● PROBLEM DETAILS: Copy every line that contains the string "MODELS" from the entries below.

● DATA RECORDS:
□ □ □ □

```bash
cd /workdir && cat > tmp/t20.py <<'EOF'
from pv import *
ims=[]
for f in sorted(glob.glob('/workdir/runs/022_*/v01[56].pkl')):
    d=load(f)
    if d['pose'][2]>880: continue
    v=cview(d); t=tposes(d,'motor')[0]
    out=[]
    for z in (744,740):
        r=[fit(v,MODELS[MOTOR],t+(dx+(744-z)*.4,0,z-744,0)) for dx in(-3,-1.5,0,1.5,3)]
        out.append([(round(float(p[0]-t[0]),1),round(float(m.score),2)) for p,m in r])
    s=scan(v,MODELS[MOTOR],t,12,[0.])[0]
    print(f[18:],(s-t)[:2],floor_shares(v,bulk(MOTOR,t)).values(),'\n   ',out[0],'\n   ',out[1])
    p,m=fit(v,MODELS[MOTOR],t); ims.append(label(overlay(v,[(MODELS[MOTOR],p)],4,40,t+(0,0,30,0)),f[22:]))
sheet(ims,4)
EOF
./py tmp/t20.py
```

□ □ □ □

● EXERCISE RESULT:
        r=[fit(v,MODELS[MOTOR],t+(dx+(744-z)*.4,0,z-744,0)) for dx in(-3,-1.5,0,1.5,3)]
    s=scan(v,MODELS[MOTOR],t,12,[0.])[0]
    p,m=fit(v,MODELS[MOTOR],t); ims.append(label(overlay(v,[(MODELS[MOTOR],p)],4,40,t+(0,0,30,0)),f[22:]))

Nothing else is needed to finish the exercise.